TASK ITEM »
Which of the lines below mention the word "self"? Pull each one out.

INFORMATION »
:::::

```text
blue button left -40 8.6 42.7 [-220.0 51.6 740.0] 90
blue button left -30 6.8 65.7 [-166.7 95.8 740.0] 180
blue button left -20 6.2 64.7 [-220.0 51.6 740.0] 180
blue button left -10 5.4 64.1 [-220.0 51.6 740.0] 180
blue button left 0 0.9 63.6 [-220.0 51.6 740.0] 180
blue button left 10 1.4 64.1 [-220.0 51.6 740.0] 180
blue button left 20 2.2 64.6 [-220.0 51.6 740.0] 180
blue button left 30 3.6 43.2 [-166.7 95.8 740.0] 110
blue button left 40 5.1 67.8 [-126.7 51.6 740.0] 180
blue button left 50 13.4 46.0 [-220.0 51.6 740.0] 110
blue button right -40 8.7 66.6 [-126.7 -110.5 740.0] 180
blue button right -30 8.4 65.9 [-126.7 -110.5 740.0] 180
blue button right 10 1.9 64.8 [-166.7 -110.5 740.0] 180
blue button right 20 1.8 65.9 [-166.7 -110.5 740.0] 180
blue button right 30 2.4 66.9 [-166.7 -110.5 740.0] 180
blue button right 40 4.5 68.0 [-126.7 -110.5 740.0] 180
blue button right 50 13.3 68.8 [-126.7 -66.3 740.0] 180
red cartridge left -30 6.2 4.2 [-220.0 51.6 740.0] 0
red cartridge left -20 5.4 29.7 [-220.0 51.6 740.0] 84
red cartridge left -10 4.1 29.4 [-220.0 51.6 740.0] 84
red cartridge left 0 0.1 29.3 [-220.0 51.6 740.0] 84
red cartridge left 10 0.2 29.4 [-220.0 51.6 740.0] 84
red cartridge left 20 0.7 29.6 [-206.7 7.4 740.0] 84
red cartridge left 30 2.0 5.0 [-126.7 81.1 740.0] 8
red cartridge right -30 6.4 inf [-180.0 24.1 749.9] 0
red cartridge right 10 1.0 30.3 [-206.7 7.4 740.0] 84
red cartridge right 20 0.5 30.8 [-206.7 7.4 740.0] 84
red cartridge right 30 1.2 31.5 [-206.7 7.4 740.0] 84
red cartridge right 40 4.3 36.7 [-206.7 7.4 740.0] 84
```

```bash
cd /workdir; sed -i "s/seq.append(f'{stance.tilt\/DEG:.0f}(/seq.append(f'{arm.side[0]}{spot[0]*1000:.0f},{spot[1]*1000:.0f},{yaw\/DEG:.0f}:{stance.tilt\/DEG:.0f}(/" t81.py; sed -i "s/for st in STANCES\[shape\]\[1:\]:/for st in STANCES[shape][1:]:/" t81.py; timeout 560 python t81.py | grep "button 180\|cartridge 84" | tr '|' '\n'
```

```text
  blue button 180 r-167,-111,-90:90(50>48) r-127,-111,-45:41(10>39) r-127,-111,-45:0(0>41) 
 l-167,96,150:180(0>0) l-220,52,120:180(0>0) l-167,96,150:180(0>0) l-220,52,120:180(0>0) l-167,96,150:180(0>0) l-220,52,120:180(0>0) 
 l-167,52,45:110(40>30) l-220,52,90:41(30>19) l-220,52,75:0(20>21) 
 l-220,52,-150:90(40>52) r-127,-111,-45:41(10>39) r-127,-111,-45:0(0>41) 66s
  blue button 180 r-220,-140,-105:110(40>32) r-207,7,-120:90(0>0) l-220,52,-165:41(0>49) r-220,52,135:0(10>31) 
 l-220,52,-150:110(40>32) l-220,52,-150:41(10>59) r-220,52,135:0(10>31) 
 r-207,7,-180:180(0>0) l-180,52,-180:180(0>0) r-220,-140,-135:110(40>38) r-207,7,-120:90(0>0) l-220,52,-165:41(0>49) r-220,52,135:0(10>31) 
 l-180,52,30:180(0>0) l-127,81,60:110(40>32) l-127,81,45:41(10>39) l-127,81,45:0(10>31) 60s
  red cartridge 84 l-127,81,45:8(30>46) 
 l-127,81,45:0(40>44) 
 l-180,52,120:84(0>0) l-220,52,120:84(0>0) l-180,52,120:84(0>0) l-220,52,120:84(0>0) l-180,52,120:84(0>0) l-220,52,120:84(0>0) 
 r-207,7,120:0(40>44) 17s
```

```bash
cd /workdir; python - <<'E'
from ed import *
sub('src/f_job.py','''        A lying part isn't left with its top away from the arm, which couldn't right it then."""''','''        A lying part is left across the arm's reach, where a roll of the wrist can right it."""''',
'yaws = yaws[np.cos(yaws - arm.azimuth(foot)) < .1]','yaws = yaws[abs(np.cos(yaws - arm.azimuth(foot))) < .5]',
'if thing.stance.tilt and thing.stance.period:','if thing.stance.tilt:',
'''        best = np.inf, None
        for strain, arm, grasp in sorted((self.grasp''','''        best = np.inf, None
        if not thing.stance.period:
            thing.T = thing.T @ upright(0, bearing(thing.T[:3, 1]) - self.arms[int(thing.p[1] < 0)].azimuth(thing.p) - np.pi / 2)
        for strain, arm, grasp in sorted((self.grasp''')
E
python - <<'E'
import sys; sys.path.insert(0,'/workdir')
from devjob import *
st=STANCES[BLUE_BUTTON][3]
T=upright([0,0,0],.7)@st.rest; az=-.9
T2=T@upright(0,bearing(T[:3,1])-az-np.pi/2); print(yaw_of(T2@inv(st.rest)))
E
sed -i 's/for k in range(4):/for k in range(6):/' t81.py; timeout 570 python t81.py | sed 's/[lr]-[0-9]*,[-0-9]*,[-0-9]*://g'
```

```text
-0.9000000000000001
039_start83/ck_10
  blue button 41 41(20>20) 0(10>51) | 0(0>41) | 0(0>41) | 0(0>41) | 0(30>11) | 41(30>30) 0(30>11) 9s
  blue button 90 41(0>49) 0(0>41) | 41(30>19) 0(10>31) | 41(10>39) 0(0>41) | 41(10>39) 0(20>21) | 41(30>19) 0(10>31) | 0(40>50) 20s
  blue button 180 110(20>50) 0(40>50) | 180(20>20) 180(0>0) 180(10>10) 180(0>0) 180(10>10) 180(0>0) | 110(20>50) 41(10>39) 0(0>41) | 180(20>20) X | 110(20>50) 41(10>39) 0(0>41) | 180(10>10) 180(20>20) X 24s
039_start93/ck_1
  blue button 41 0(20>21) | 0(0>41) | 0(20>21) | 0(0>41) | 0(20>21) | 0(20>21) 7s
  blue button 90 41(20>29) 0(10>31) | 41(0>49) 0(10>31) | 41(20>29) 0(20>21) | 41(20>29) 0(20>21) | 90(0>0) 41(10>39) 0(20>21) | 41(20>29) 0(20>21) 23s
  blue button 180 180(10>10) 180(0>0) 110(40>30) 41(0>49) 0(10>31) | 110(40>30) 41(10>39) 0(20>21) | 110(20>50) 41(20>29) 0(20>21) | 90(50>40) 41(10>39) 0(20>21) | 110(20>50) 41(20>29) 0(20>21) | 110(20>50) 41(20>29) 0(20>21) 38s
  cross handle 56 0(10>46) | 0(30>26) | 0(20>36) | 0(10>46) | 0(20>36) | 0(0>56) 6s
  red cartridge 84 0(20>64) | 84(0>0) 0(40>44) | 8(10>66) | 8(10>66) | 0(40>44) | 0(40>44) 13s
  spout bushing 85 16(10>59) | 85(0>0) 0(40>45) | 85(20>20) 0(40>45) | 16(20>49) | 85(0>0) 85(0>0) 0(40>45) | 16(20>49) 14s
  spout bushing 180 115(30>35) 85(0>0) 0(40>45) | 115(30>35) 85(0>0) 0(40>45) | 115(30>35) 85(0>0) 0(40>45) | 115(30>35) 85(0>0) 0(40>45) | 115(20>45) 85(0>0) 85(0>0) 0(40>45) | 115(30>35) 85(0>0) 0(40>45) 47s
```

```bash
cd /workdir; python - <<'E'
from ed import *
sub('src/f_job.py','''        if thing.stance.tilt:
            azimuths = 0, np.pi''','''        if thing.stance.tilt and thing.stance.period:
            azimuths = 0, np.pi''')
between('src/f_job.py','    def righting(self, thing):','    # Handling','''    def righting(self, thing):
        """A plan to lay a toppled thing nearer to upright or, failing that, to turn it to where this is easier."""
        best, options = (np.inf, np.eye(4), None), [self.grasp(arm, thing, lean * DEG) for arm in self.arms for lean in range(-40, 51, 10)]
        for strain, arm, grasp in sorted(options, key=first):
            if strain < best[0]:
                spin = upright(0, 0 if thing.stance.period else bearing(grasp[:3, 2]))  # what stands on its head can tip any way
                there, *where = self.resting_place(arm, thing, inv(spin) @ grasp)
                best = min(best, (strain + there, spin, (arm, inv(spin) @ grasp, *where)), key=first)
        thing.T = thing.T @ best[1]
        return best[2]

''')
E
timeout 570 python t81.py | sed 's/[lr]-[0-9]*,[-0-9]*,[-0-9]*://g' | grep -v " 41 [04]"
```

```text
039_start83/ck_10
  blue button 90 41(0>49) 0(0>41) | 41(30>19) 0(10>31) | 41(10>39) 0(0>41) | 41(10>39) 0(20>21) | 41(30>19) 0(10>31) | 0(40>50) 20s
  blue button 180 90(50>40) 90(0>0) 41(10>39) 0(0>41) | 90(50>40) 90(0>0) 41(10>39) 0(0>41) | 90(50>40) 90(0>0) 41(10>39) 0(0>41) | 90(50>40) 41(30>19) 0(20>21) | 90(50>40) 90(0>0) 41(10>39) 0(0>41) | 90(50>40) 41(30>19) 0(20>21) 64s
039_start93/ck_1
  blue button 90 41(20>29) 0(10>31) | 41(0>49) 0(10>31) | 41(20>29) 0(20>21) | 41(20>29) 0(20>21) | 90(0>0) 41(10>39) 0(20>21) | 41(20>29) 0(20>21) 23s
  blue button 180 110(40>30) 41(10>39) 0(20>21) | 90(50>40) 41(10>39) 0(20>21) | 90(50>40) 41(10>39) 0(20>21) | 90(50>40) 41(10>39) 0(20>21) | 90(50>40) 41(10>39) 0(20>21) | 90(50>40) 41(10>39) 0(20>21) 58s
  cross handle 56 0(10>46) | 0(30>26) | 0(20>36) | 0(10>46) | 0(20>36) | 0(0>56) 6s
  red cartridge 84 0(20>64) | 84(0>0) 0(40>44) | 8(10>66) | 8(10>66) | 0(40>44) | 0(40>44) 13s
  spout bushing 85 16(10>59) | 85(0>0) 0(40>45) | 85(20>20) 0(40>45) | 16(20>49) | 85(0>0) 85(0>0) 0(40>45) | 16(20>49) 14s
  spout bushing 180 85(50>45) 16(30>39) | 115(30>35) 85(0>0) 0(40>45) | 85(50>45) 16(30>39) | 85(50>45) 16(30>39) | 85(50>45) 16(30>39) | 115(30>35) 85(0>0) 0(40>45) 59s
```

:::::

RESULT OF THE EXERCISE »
        for strain, arm, grasp in sorted((self.grasp''','''        best = np.inf, None
            thing.T = thing.T @ upright(0, bearing(thing.T[:3, 1]) - self.arms[int(thing.p[1] < 0)].azimuth(thing.p) - np.pi / 2)
        for strain, arm, grasp in sorted((self.grasp''')
between('src/f_job.py','    def righting(self, thing):','    # Handling','''    def righting(self, thing):
        best, options = (np.inf, np.eye(4), None), [self.grasp(arm, thing, lean * DEG) for arm in self.arms for lean in range(-40, 51, 10)]
                there, *where = self.resting_place(arm, thing, inv(spin) @ grasp)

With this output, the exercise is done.